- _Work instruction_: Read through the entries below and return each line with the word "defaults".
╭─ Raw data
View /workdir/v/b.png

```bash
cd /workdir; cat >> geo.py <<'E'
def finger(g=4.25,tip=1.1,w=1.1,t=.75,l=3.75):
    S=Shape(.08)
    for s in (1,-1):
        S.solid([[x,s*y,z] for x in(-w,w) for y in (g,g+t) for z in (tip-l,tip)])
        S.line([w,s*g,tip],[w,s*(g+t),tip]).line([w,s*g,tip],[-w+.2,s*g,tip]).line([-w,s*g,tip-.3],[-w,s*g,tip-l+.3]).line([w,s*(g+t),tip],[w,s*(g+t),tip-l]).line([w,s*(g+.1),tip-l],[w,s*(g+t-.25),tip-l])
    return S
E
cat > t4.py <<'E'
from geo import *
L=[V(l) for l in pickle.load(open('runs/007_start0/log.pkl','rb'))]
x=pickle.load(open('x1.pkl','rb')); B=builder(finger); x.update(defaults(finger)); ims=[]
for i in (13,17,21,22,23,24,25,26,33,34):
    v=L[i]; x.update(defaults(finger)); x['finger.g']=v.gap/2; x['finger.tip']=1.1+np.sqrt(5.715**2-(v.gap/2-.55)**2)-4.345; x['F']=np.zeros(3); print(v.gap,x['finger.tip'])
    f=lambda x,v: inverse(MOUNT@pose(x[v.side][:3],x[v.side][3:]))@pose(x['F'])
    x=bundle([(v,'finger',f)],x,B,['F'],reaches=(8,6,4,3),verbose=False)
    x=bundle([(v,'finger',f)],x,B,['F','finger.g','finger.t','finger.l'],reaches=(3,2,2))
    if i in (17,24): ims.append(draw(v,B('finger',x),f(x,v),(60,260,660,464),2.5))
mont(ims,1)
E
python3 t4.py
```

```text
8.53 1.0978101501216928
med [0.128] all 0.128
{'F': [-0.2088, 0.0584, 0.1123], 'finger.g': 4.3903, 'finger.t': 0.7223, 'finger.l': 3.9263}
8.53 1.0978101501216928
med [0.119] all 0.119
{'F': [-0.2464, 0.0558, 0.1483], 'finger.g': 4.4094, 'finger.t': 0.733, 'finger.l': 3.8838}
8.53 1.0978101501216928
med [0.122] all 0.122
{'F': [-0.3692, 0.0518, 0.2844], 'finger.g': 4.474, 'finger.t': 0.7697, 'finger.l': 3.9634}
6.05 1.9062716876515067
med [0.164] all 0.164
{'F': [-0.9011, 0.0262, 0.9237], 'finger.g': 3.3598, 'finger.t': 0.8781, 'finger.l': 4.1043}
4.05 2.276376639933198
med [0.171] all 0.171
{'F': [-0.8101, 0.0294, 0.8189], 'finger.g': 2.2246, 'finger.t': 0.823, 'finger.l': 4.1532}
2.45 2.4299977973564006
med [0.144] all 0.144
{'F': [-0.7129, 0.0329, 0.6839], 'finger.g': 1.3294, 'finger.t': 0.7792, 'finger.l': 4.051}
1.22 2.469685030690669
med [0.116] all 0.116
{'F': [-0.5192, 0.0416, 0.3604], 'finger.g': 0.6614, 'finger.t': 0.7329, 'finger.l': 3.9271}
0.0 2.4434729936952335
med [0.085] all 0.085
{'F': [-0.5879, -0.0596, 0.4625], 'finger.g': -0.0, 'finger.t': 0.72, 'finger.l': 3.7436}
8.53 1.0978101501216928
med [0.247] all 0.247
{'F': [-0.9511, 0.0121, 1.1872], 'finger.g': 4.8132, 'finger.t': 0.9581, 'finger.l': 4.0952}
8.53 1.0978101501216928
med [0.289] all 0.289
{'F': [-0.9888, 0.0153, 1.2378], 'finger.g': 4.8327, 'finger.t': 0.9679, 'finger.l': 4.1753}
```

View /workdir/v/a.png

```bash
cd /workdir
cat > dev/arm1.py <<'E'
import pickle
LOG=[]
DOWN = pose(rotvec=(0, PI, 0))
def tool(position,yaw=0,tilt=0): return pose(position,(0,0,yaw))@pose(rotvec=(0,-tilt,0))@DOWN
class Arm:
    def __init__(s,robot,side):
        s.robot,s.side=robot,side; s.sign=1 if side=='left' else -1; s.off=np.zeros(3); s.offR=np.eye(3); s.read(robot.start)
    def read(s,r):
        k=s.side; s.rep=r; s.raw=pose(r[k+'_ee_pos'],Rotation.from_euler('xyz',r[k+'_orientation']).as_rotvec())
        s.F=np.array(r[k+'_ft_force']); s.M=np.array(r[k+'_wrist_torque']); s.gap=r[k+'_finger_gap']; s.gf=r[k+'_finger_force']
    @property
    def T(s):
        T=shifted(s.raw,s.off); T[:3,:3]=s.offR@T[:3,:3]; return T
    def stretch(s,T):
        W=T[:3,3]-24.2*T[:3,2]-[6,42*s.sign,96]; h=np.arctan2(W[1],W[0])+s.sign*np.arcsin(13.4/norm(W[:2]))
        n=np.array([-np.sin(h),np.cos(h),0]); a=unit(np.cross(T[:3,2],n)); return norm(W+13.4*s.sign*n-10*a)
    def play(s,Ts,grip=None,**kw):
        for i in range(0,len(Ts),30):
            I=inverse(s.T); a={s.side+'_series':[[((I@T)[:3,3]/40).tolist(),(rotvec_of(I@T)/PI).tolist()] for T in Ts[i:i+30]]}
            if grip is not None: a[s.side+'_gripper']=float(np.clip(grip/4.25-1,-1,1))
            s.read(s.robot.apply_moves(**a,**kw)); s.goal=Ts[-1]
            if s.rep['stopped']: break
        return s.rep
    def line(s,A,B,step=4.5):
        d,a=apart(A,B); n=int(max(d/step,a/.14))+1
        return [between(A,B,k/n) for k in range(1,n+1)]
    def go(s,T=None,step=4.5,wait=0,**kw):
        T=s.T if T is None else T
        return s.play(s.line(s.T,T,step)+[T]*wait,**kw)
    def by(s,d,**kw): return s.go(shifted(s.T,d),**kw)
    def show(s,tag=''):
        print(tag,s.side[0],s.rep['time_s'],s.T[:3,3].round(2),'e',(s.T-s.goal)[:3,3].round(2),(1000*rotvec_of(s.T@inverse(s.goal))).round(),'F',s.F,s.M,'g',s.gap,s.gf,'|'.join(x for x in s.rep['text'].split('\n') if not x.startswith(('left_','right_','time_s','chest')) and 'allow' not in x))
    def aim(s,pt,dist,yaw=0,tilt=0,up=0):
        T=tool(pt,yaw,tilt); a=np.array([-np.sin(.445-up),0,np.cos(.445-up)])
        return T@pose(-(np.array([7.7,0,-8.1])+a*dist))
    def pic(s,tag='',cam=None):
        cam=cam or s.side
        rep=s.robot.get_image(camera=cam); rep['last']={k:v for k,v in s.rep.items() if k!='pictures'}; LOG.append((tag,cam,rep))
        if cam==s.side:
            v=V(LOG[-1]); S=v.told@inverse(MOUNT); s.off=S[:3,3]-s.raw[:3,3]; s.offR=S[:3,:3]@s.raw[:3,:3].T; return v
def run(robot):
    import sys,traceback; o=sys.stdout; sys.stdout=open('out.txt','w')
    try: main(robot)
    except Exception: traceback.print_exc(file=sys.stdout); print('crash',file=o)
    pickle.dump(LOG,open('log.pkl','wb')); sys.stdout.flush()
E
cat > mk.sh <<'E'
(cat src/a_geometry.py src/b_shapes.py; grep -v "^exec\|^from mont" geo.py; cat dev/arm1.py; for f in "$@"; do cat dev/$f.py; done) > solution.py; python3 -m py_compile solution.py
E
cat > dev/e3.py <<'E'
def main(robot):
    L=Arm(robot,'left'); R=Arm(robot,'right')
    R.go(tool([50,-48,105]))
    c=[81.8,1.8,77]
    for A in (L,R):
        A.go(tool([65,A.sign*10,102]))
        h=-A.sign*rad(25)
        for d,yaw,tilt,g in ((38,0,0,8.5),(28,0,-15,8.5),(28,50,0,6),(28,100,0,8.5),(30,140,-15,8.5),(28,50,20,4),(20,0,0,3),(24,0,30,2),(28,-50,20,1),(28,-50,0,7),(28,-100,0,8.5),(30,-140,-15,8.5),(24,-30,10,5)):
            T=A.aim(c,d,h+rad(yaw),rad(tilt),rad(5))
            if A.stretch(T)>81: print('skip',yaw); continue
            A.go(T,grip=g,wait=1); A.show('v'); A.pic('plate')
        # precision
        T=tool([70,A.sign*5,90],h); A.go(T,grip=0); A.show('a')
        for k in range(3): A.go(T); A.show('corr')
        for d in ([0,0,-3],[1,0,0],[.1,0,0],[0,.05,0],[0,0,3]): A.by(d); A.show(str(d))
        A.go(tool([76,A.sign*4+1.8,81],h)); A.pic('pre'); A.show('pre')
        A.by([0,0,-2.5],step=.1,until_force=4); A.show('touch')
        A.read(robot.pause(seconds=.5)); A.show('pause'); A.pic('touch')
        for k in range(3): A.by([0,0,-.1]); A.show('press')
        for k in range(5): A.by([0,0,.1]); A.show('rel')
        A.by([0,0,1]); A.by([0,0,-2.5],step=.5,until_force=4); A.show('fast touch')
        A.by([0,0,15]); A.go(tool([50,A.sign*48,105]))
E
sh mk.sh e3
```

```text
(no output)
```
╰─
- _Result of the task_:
x=pickle.load(open('x1.pkl','rb')); B=builder(finger); x.update(defaults(finger)); ims=[]
    v=L[i]; x.update(defaults(finger)); x['finger.g']=v.gap/2; x['finger.tip']=1.1+np.sqrt(5.715**2-(v.gap/2-.55)**2)-4.345; x['F']=np.zeros(3); print(v.gap,x['finger.tip'])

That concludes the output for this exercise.